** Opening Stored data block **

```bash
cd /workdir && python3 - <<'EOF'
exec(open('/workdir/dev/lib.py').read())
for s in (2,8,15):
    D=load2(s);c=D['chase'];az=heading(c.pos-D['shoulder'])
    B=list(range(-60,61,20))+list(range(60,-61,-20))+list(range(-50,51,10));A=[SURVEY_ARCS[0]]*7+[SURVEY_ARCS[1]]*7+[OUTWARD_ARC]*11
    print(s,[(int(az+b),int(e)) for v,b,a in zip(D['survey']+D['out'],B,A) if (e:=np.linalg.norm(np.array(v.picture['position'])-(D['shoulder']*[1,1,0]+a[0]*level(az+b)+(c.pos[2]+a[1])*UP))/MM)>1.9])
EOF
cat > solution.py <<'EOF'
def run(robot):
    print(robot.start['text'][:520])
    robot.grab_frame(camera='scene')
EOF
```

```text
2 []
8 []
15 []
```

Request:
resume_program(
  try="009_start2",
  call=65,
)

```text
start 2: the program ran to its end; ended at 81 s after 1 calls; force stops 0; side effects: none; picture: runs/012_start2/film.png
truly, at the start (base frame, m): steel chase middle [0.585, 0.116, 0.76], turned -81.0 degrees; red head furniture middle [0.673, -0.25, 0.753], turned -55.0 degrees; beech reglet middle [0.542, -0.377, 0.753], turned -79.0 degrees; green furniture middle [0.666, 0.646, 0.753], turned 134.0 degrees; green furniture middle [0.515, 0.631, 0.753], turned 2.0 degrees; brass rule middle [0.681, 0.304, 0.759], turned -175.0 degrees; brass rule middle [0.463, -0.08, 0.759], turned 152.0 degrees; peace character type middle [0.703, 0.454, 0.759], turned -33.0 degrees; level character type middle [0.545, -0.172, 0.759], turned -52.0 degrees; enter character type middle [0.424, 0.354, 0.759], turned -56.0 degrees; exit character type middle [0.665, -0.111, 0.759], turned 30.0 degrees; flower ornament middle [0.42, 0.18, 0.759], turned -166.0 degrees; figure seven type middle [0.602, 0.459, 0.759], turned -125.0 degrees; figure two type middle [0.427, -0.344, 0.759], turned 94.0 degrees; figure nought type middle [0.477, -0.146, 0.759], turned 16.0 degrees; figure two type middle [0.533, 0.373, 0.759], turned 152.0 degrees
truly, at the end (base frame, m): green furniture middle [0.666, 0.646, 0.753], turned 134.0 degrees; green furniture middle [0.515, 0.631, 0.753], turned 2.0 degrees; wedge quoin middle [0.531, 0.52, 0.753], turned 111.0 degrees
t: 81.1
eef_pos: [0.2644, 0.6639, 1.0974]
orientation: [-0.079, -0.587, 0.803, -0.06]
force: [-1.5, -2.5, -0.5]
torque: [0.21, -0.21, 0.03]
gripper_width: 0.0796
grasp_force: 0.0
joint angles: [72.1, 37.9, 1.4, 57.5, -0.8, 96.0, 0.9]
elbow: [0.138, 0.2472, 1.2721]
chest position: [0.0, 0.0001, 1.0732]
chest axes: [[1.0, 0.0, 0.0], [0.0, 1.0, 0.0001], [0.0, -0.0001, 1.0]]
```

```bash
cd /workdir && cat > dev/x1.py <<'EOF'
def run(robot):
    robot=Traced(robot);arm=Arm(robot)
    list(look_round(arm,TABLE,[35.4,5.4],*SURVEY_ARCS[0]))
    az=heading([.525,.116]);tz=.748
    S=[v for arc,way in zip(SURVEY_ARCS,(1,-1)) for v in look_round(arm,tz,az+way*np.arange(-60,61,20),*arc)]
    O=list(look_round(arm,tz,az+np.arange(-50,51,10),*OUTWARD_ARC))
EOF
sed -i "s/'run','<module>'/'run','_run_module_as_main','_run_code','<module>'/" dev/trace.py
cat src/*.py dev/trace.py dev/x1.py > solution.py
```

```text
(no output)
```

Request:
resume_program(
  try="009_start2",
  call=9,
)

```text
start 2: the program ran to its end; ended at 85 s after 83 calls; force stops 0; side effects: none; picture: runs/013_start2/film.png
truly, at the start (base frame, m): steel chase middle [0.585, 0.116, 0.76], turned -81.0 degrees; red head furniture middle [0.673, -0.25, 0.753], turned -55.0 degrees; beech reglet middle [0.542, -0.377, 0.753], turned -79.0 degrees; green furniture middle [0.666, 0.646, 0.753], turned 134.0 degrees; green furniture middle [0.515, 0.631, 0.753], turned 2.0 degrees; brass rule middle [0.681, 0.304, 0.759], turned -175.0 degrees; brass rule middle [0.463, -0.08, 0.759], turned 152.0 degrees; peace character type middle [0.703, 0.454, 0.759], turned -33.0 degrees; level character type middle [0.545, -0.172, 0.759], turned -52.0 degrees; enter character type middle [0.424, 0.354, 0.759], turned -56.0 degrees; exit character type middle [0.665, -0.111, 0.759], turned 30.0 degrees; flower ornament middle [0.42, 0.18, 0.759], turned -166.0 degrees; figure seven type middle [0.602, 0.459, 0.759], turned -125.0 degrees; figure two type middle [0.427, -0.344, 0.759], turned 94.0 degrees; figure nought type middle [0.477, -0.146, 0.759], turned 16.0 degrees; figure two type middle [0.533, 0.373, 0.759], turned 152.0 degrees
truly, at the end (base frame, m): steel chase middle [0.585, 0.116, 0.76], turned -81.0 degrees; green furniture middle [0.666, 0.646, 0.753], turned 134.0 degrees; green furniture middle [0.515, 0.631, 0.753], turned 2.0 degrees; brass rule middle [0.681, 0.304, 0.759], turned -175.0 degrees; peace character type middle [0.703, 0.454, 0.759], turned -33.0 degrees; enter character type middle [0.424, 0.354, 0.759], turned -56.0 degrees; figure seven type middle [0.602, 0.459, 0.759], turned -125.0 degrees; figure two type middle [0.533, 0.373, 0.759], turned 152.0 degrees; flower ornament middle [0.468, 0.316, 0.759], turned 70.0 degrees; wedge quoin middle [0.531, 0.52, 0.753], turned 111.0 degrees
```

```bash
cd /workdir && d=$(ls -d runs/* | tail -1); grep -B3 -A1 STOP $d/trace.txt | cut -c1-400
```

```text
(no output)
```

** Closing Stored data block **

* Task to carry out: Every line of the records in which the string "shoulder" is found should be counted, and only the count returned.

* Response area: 2